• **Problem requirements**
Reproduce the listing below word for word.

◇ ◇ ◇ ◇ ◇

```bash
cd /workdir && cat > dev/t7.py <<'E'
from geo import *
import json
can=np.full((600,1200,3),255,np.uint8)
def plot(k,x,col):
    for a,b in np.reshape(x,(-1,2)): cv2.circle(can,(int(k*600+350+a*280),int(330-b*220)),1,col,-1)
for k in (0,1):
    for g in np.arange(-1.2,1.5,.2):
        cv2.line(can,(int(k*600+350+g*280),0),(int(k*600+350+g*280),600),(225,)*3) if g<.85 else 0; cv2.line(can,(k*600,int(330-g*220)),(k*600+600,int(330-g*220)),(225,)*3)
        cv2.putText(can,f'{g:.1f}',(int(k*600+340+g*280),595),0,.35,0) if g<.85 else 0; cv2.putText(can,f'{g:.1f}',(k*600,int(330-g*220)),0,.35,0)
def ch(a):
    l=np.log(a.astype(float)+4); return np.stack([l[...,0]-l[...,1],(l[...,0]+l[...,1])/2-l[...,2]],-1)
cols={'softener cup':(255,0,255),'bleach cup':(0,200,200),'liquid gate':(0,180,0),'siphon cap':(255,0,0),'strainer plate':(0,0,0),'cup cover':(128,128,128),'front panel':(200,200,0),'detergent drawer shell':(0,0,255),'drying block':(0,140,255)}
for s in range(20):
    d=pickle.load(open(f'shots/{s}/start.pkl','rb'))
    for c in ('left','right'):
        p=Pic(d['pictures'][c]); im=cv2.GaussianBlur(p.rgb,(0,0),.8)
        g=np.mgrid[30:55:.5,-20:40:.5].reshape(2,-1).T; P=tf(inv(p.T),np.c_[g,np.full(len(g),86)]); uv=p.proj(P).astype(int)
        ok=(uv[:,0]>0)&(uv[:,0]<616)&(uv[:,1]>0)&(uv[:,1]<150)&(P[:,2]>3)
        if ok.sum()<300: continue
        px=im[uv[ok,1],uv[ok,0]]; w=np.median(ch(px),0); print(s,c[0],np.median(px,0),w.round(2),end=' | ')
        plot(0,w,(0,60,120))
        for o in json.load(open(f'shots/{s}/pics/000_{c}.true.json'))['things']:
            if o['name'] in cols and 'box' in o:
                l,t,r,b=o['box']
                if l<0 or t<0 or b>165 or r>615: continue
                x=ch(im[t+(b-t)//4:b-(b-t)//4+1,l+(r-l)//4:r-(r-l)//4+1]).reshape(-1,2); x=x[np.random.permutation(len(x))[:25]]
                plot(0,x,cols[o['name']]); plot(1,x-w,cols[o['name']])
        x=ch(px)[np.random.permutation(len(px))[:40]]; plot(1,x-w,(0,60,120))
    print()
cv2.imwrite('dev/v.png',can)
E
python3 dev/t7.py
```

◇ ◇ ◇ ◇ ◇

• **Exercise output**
```bash
cd /workdir && cat > dev/t7.py <<'E'
from geo import *
import json
can=np.full((600,1200,3),255,np.uint8)
def plot(k,x,col):
    for a,b in np.reshape(x,(-1,2)): cv2.circle(can,(int(k*600+350+a*280),int(330-b*220)),1,col,-1)
for k in (0,1):
    for g in np.arange(-1.2,1.5,.2):
        cv2.line(can,(int(k*600+350+g*280),0),(int(k*600+350+g*280),600),(225,)*3) if g<.85 else 0; cv2.line(can,(k*600,int(330-g*220)),(k*600+600,int(330-g*220)),(225,)*3)
        cv2.putText(can,f'{g:.1f}',(int(k*600+340+g*280),595),0,.35,0) if g<.85 else 0; cv2.putText(can,f'{g:.1f}',(k*600,int(330-g*220)),0,.35,0)
def ch(a):
    l=np.log(a.astype(float)+4); return np.stack([l[...,0]-l[...,1],(l[...,0]+l[...,1])/2-l[...,2]],-1)
cols={'softener cup':(255,0,255),'bleach cup':(0,200,200),'liquid gate':(0,180,0),'siphon cap':(255,0,0),'strainer plate':(0,0,0),'cup cover':(128,128,128),'front panel':(200,200,0),'detergent drawer shell':(0,0,255),'drying block':(0,140,255)}
for s in range(20):
    d=pickle.load(open(f'shots/{s}/start.pkl','rb'))
    for c in ('left','right'):
        p=Pic(d['pictures'][c]); im=cv2.GaussianBlur(p.rgb,(0,0),.8)
        g=np.mgrid[30:55:.5,-20:40:.5].reshape(2,-1).T; P=tf(inv(p.T),np.c_[g,np.full(len(g),86)]); uv=p.proj(P).astype(int)
        ok=(uv[:,0]>0)&(uv[:,0]<616)&(uv[:,1]>0)&(uv[:,1]<150)&(P[:,2]>3)
        if ok.sum()<300: continue
        px=im[uv[ok,1],uv[ok,0]]; w=np.median(ch(px),0); print(s,c[0],np.median(px,0),w.round(2),end=' | ')
        plot(0,w,(0,60,120))
        for o in json.load(open(f'shots/{s}/pics/000_{c}.true.json'))['things']:
            if o['name'] in cols and 'box' in o:
                l,t,r,b=o['box']
                if l<0 or t<0 or b>165 or r>615: continue
                x=ch(im[t+(b-t)//4:b-(b-t)//4+1,l+(r-l)//4:r-(r-l)//4+1]).reshape(-1,2); x=x[np.random.permutation(len(x))[:25]]
                plot(0,x,cols[o['name']]); plot(1,x-w,cols[o['name']])
        x=ch(px)[np.random.permutation(len(px))[:40]]; plot(1,x-w,(0,60,120))
    print()
cv2.imwrite('dev/v.png',can)
E
python3 dev/t7.py
```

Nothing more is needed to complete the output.